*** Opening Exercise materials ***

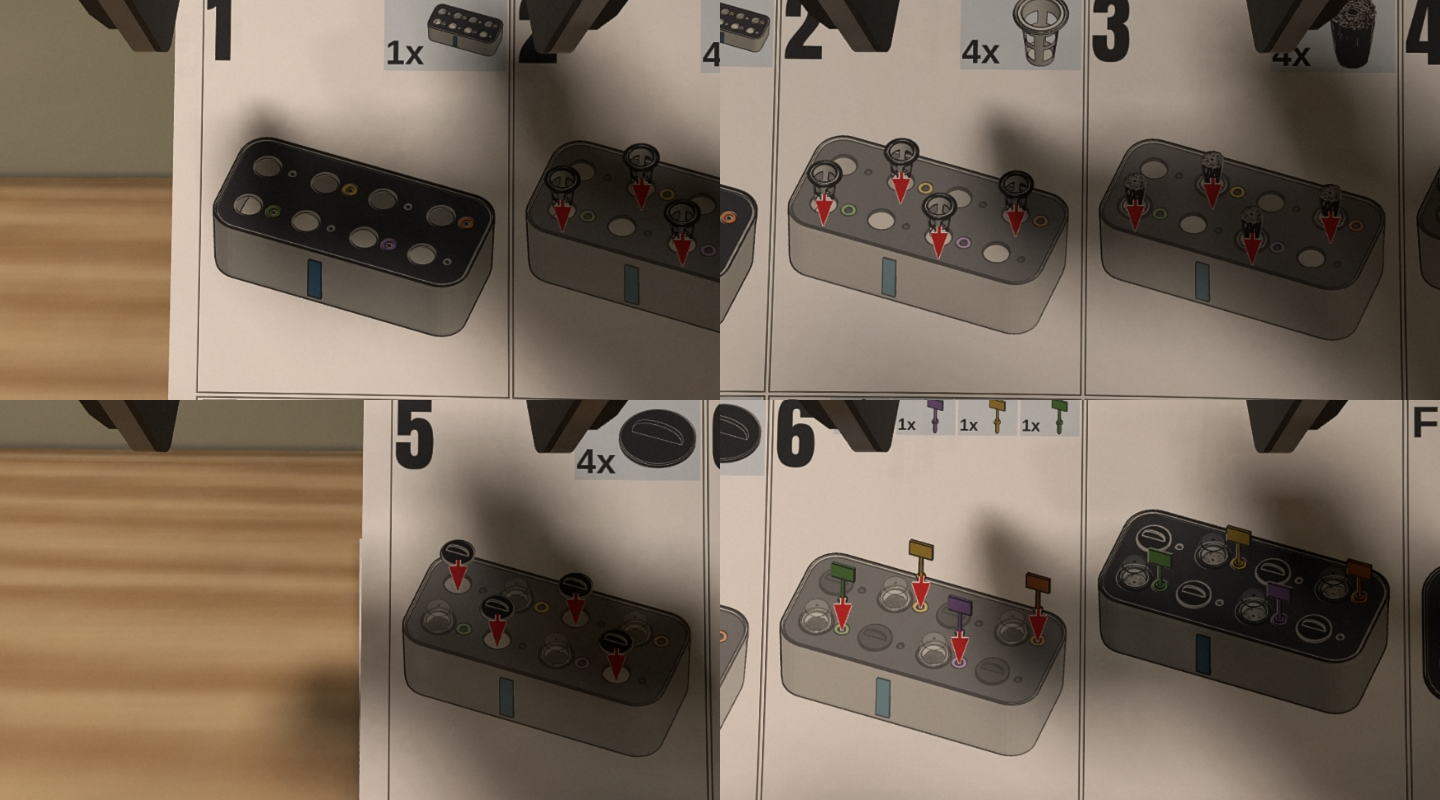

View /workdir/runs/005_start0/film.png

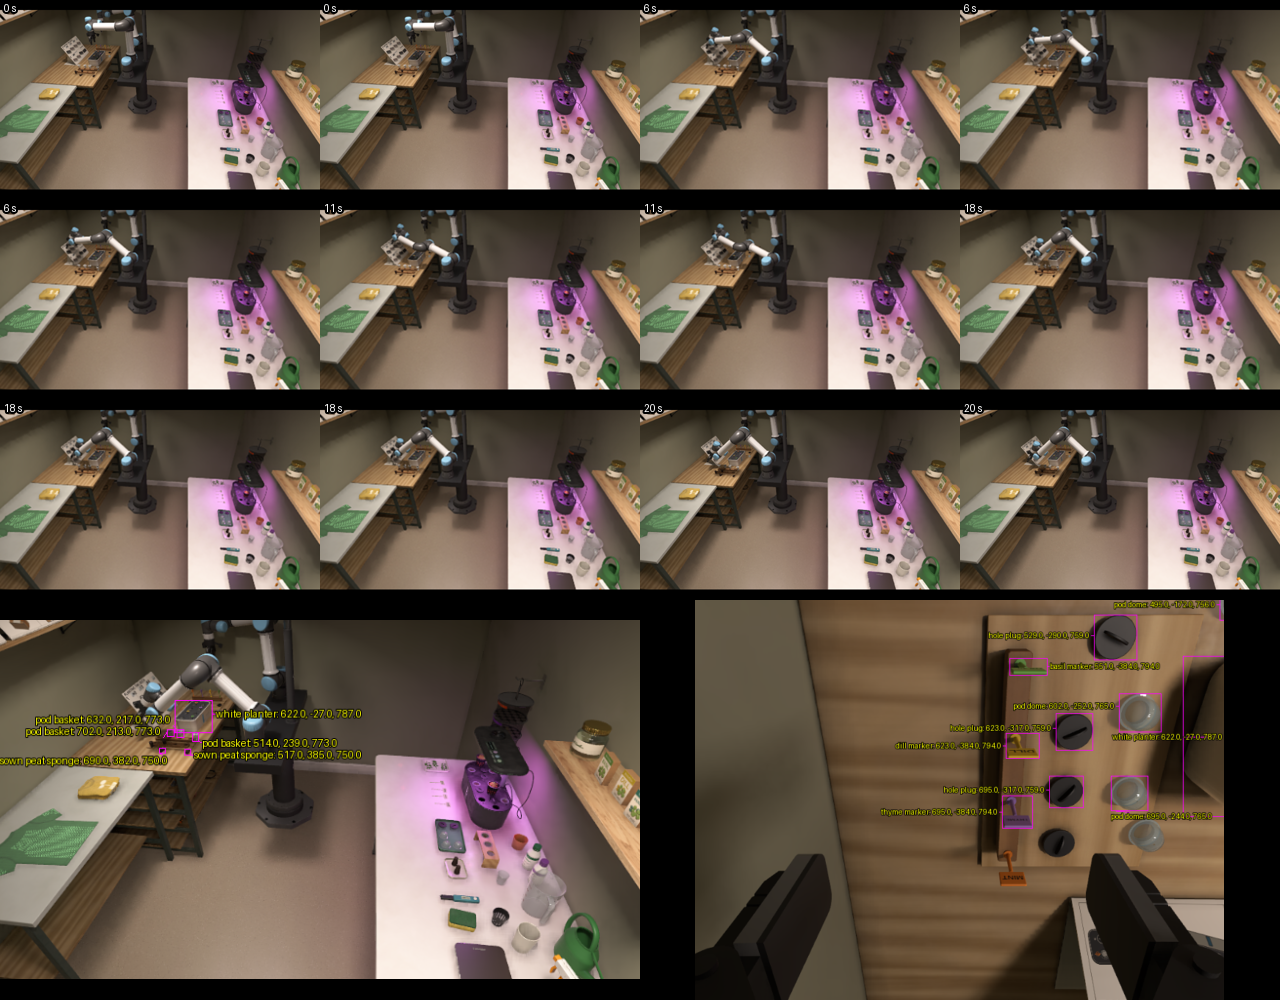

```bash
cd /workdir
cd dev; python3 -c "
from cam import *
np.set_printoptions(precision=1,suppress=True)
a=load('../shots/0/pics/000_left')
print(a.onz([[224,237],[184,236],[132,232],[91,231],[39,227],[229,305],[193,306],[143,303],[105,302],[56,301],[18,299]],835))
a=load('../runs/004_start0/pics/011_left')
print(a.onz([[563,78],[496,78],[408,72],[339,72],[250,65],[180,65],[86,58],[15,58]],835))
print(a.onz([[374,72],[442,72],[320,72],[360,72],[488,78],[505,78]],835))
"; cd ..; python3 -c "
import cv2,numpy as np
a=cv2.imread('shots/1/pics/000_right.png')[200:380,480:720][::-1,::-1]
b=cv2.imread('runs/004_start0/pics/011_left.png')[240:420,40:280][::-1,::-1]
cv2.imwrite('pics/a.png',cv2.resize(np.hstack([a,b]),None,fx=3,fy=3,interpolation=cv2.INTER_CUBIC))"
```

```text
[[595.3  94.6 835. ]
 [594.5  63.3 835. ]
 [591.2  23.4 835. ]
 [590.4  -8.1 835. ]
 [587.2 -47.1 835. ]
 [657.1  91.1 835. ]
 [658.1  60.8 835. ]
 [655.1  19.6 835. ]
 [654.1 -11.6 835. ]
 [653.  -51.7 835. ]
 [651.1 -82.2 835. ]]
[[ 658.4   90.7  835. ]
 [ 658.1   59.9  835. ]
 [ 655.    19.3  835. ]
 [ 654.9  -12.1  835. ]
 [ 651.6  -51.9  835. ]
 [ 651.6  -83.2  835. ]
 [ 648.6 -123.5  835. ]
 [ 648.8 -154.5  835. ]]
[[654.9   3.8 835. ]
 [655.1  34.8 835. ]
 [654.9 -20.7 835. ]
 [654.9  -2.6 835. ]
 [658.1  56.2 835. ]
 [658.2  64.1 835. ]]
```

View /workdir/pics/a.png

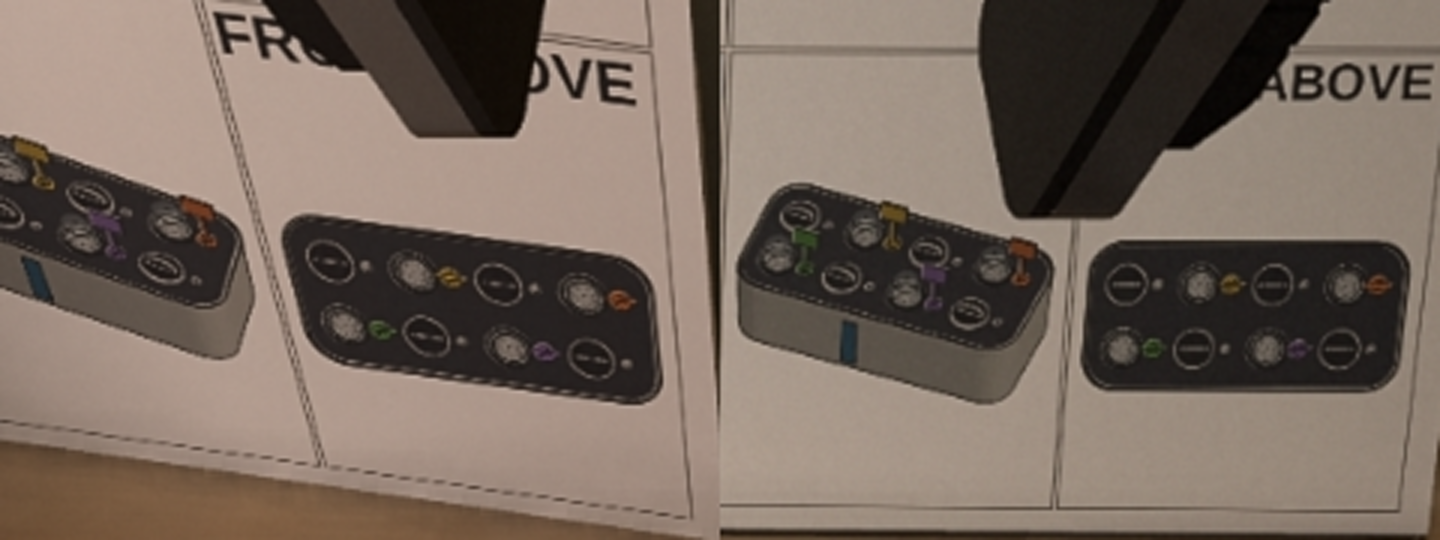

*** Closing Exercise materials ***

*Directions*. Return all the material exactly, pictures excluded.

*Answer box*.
View /workdir/runs/005_start0/film.png


```bash
cd /workdir
cd dev; python3 -c "
from cam import *
np.set_printoptions(precision=1,suppress=True)
a=load('../shots/0/pics/000_left')
print(a.onz([[224,237],[184,236],[132,232],[91,231],[39,227],[229,305],[193,306],[143,303],[105,302],[56,301],[18,299]],835))
a=load('../runs/004_start0/pics/011_left')
print(a.onz([[563,78],[496,78],[408,72],[339,72],[250,65],[180,65],[86,58],[15,58]],835))
print(a.onz([[374,72],[442,72],[320,72],[360,72],[488,78],[505,78]],835))
"; cd ..; python3 -c "
import cv2,numpy as np
a=cv2.imread('shots/1/pics/000_right.png')[200:380,480:720][::-1,::-1]
b=cv2.imread('runs/004_start0/pics/011_left.png')[240:420,40:280][::-1,::-1]
cv2.imwrite('pics/a.png',cv2.resize(np.hstack([a,b]),None,fx=3,fy=3,interpolation=cv2.INTER_CUBIC))"
```

```text
[[595.3  94.6 835. ]
 [594.5  63.3 835. ]
 [591.2  23.4 835. ]
 [590.4  -8.1 835. ]
 [587.2 -47.1 835. ]
 [657.1  91.1 835. ]
 [658.1  60.8 835. ]
 [655.1  19.6 835. ]
 [654.1 -11.6 835. ]
 [653.  -51.7 835. ]
 [651.1 -82.2 835. ]]
[[ 658.4   90.7  835. ]
 [ 658.1   59.9  835. ]
 [ 655.    19.3  835. ]
 [ 654.9  -12.1  835. ]
 [ 651.6  -51.9  835. ]
 [ 651.6  -83.2  835. ]
 [ 648.6 -123.5  835. ]
 [ 648.8 -154.5  835. ]]
[[654.9   3.8 835. ]
 [655.1  34.8 835. ]
 [654.9 -20.7 835. ]
 [654.9  -2.6 835. ]
 [658.1  56.2 835. ]
 [658.2  64.1 835. ]]
```

View /workdir/pics/a.png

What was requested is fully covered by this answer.